La grotte de Calypso (Fénelon, Marivaux,
Lesage)

- Christelle Bahier-Porte
_______________________________

pages 1 2 3 4 5

      Une « allée d’arbres assez touffus », qui peut rappeler le « bois d’arbres touffus » qui encercle la grotte de Calypso, mène à l’ermitage qui n’est plus « sur le penchant d’une colline » mais « au pied d’une montagne ». La reconnaissance du modèle est assurée par des reprises suffisamment explicites : « percée dans la montagne » rappelle « taillée dans le roc » ; les « rocailles et coquilles » sont des références explicites de même que le « gazon », les « milles sortes de fleurs », le parfum, le « bruit de la source d’eau ». Il n’y manque que le chant des oiseaux.
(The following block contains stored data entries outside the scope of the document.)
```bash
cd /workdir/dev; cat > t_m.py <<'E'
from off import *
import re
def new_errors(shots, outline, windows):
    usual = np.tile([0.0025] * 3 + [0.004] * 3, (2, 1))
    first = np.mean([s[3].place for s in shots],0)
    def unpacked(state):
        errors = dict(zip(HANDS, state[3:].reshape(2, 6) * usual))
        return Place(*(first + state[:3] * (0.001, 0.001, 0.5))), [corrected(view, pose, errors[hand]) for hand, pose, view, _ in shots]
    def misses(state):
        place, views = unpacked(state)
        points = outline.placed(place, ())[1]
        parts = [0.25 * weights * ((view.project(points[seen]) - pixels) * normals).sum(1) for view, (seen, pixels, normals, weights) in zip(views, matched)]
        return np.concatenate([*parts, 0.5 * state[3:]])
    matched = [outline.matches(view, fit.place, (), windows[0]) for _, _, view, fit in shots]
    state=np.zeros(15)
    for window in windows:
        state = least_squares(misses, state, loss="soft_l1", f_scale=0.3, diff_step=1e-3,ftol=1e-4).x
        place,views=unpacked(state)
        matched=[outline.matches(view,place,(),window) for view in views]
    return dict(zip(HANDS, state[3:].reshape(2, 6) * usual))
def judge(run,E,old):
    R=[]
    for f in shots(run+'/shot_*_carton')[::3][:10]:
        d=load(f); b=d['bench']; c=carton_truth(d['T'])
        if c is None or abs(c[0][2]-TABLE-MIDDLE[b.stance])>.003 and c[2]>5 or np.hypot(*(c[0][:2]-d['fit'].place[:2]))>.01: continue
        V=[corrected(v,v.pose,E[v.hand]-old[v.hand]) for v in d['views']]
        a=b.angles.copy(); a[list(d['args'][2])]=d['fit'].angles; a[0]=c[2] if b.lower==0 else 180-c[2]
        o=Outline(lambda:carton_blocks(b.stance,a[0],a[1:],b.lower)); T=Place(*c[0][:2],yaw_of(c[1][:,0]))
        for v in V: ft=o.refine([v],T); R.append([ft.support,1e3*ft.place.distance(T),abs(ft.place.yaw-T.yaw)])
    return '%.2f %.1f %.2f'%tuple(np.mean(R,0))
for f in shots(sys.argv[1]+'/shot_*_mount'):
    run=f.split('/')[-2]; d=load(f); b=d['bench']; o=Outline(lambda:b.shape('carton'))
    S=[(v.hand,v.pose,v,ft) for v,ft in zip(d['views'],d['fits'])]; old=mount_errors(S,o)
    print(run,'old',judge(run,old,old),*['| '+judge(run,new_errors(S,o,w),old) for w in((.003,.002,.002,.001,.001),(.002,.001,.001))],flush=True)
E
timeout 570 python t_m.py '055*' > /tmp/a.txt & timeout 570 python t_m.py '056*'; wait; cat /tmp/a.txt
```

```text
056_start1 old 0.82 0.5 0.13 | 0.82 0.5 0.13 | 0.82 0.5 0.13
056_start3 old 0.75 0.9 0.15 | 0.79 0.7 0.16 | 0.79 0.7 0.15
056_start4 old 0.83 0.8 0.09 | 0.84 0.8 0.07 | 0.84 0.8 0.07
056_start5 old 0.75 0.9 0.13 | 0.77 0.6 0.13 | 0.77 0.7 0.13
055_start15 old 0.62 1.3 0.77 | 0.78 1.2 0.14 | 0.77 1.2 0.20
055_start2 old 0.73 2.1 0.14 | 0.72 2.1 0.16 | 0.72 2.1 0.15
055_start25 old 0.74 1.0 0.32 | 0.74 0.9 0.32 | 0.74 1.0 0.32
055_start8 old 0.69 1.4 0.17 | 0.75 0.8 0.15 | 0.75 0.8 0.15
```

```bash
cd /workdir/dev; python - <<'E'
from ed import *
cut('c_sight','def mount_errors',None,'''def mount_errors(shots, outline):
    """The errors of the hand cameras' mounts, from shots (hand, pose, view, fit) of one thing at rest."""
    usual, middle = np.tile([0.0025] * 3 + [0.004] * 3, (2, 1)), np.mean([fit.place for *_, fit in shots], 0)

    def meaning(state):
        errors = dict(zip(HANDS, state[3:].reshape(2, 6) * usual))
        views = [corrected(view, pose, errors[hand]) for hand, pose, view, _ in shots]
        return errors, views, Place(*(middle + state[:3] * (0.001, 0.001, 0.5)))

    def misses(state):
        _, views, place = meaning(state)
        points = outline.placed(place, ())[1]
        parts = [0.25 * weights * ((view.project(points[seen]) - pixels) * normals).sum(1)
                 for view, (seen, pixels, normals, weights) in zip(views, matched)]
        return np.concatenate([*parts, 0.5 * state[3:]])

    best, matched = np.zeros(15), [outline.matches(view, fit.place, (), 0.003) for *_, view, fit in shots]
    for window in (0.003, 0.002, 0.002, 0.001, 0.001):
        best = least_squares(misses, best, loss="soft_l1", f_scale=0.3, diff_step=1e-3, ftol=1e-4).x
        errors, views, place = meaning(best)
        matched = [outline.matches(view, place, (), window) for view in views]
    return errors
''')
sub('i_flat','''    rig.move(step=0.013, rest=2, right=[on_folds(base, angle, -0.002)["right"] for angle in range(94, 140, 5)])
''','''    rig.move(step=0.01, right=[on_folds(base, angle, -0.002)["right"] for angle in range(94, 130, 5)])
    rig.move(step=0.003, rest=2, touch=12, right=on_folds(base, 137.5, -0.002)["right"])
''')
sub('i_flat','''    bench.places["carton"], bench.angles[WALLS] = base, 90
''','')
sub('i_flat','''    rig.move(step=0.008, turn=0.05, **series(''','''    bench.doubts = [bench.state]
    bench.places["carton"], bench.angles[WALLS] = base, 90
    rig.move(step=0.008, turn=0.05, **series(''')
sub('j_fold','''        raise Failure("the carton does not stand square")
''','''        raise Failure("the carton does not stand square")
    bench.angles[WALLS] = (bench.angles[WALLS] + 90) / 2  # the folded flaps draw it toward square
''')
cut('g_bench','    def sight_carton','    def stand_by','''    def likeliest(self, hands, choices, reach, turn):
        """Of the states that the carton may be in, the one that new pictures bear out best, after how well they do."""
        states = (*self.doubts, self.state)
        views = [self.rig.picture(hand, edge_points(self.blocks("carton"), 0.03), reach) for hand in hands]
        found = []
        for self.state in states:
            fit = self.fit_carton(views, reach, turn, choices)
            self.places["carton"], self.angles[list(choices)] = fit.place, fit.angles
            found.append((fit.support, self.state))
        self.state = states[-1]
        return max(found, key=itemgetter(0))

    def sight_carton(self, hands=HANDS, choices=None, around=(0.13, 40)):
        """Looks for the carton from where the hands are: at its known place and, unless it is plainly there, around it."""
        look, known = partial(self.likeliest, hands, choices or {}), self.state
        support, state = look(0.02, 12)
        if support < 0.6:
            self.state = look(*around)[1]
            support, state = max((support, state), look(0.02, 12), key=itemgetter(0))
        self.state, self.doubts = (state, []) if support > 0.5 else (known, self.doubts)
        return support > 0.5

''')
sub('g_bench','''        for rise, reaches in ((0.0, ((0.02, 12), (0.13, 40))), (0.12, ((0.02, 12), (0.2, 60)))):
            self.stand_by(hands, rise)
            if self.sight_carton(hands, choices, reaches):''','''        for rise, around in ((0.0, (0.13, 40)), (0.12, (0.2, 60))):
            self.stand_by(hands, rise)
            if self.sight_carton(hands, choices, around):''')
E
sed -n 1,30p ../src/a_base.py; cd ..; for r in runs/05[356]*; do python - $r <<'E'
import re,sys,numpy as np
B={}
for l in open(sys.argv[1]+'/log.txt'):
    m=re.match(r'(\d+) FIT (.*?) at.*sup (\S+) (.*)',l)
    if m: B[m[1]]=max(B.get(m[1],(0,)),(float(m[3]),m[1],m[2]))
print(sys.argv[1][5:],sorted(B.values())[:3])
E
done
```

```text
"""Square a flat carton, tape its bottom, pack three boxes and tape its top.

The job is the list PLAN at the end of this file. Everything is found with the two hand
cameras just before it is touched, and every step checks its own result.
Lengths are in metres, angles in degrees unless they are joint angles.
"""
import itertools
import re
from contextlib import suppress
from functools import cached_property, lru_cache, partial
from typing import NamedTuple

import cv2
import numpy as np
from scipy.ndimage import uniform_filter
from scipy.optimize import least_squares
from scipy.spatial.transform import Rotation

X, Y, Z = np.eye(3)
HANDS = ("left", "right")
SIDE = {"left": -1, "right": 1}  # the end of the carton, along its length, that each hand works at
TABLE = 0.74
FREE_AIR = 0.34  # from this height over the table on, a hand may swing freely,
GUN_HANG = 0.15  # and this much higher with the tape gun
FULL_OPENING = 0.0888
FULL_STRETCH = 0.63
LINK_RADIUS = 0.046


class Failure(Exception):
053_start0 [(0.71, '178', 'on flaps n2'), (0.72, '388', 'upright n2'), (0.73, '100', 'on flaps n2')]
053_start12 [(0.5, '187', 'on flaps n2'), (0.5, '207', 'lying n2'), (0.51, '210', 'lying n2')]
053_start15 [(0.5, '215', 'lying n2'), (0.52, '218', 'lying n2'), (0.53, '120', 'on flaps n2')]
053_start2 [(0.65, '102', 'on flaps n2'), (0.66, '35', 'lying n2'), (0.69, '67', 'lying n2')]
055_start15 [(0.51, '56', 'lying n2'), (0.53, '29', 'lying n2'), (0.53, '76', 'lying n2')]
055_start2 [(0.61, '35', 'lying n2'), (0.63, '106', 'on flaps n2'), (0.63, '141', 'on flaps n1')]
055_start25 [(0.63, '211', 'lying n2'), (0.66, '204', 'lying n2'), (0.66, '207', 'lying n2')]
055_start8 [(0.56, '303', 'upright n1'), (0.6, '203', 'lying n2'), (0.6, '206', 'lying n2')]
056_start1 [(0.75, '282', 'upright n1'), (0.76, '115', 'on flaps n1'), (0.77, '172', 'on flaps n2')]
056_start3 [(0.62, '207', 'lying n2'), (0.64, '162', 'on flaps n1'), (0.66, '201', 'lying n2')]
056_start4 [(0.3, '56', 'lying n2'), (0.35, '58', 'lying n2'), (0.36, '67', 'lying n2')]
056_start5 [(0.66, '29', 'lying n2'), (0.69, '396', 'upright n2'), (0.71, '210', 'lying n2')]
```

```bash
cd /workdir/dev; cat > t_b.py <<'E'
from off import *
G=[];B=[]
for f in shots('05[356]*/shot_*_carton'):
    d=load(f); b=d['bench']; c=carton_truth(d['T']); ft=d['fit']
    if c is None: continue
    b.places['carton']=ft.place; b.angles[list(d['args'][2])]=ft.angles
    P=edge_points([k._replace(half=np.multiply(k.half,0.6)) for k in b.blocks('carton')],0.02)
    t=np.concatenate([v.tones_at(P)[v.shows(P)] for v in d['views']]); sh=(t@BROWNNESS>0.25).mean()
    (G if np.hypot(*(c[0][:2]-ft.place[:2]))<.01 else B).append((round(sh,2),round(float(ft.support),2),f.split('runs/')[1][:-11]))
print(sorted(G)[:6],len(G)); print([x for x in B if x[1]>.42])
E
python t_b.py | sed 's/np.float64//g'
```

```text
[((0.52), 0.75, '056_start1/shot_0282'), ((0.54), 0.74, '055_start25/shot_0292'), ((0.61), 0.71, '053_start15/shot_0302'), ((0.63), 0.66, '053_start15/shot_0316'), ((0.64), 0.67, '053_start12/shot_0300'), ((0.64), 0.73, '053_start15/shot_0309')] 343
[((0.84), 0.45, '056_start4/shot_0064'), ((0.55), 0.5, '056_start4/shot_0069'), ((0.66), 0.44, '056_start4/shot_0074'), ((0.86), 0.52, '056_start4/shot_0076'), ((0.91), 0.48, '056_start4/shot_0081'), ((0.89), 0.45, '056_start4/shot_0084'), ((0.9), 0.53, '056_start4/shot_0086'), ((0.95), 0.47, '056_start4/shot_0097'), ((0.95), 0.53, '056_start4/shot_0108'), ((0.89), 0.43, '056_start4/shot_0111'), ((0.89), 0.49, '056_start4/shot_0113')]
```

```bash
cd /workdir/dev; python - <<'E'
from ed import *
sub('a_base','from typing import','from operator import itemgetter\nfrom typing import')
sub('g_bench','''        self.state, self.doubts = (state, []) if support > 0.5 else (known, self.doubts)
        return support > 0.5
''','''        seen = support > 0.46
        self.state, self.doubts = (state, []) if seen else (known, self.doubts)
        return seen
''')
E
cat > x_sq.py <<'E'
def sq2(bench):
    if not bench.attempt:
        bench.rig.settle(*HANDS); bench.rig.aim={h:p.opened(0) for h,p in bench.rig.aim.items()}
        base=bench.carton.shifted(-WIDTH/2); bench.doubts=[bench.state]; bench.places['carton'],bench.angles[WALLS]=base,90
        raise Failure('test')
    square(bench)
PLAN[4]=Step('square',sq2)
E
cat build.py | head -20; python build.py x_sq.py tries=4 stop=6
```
En revanche, le lieu n’est ni « naturel » ni doté d’une « simplicité rustique ». Au contraire, il est présenté d’emblée comme le fruit du travail de l’homme : la grotte est dotée d’un « avant corps de logis » ajouté par « la main de l’homme ». C’est d’ailleurs cet avant-corps qui est décrit et non l’intérieur de la grotte : les personnages ne suivent l’ermite dans la grotte qu’après la description. Par conséquent, malgré les fleurs et la source d’eau, le lieu pourrait bien ne rien devoir à la nature : les expressions « percée dans la montagne » et « bâti de rocailles » suggèrent l’intervention de l’homme, et l’expression « la maison du solitaire » ferait presque oublier qu’il s’agit d’une grotte. La grotte de Calypso semble sous la plume de Lesage être devenue un « lieu commun » auquel il suffit de faire allusion pour en solliciter la mémoire. L’écrivain instaure ainsi une connivence culturelle avec son lectorat mais en transformant les « beautés naturelles » de la grotte de Fénelon en artifices, il suggère aussi combien le recours à ce type de lieu commun, hérité de l’épopée, relève lui-même de l’artifice.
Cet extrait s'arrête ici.